Но я же своими глазами видел, как туда вошли люди, возразил я, значит, это точно не шкаф.
— Слушай, Фрэнклин, а ты сегодня лекарство принял? — спросил Оскар.
— Да
[37].
Я мог бы и дальше стоять, согнувшись крючком, но вмего этого начал потихоньку двигать стол, и двигал его до тех ор, пока он не уперся в стол моей коллеги. Неловко вышло.
— Фрэнклин, будьте добры, чуточку отодвиньте свой стол назад, — попросила она.
— Конечно, — сказал я.
Но не сдвинул его ни на дюйм.
А когда она ушла на совещание, я подвинул и ее стол, и соседний, и так постепенно передвинул все столы.
С того дня, когда сотрудники уходили на совещание и я хоть на несколько секунд оставался один, я продолжал помаленьку двигать столы. В остальное время я воображал себе такую картину: повинуясь тектоническим силам, столы, подобно материкам, сами движутся по темно–синему ковру.
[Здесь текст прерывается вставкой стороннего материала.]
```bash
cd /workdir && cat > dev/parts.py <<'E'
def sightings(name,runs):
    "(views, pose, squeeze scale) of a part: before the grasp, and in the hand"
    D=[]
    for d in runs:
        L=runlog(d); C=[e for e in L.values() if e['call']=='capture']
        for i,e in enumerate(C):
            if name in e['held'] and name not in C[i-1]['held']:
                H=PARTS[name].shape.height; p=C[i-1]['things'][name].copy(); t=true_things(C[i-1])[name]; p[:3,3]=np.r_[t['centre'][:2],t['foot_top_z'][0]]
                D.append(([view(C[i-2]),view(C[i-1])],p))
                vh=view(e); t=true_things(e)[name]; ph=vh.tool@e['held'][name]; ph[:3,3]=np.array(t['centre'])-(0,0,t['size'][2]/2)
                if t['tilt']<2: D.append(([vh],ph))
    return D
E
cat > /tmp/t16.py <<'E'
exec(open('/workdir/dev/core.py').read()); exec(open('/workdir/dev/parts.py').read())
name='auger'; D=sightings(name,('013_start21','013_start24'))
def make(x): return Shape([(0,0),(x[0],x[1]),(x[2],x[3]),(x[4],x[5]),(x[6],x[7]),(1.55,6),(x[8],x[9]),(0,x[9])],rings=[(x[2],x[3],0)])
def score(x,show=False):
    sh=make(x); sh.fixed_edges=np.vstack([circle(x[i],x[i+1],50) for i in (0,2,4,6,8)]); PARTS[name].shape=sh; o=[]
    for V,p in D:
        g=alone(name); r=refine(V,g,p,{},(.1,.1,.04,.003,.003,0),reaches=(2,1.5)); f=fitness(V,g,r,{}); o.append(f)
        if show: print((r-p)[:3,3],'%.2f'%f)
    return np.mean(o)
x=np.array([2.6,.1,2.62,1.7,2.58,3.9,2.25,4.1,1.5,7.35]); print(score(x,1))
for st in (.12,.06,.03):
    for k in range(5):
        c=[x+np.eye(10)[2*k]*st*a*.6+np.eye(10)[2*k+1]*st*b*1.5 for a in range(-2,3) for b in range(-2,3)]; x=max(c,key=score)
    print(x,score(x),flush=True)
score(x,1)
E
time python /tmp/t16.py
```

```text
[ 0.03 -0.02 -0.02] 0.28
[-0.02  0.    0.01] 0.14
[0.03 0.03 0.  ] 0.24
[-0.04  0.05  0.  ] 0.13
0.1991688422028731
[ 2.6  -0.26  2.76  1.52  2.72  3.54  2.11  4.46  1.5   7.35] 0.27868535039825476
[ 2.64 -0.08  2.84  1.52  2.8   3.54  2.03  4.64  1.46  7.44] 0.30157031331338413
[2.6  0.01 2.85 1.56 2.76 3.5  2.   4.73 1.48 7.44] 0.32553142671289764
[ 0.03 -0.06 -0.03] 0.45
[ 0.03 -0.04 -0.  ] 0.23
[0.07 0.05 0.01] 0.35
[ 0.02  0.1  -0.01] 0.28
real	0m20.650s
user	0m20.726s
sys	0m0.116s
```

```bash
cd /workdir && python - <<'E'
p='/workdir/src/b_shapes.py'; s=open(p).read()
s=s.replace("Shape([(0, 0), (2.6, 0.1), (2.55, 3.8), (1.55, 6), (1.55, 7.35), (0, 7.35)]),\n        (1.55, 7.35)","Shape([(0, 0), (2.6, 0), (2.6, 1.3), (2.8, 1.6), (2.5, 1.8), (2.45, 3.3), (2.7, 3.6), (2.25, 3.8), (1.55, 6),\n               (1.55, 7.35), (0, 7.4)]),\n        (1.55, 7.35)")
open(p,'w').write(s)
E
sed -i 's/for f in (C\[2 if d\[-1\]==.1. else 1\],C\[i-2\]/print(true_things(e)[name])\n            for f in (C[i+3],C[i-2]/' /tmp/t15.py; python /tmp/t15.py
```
Однажды кто–то из сотрудников споткнулся об электрический провод, натянувшийся в результате моих силовых упражнений, и заорал:
— Какого черта!..
В обеденный перерыв я помчался в магазин и купил удлинитель, чтобы и впредь тайком двигать столы
[38].
В первые несколько дней после возвращения на работу мне не удалось как следует передвинуть все столы. Я попрежнему не видел со своего места белую дверь. Поэтому в пятницу я пришел пораньше и занялся столами, а в обеденный перерыв, когда все ушли есть, в моем распоряжении оказалось достаточно времени, и я добился–таки своего — получил великолепную точку обзора.
Теперь я мог просто сидеть за столом, держась от белой двери на почтительном расстоянии, и наблюдать за коридором, который вел к объекту. План у меня был простой: едва дверь откроется, я вскочу, рванусь к тому, кто из нее выйдет, и спрошу, что там, черт подери, происходит, отчего меня охватывает чувство полной обреченности.
Окрыленный успехом, я сидел и ждал, целиком сосредоточившись на двери, и вдруг сотрудник с другого конца комнаты закричал:
— Постойте, я же сидел у окна! Кто, вашу мать, сдвинул мой стол?!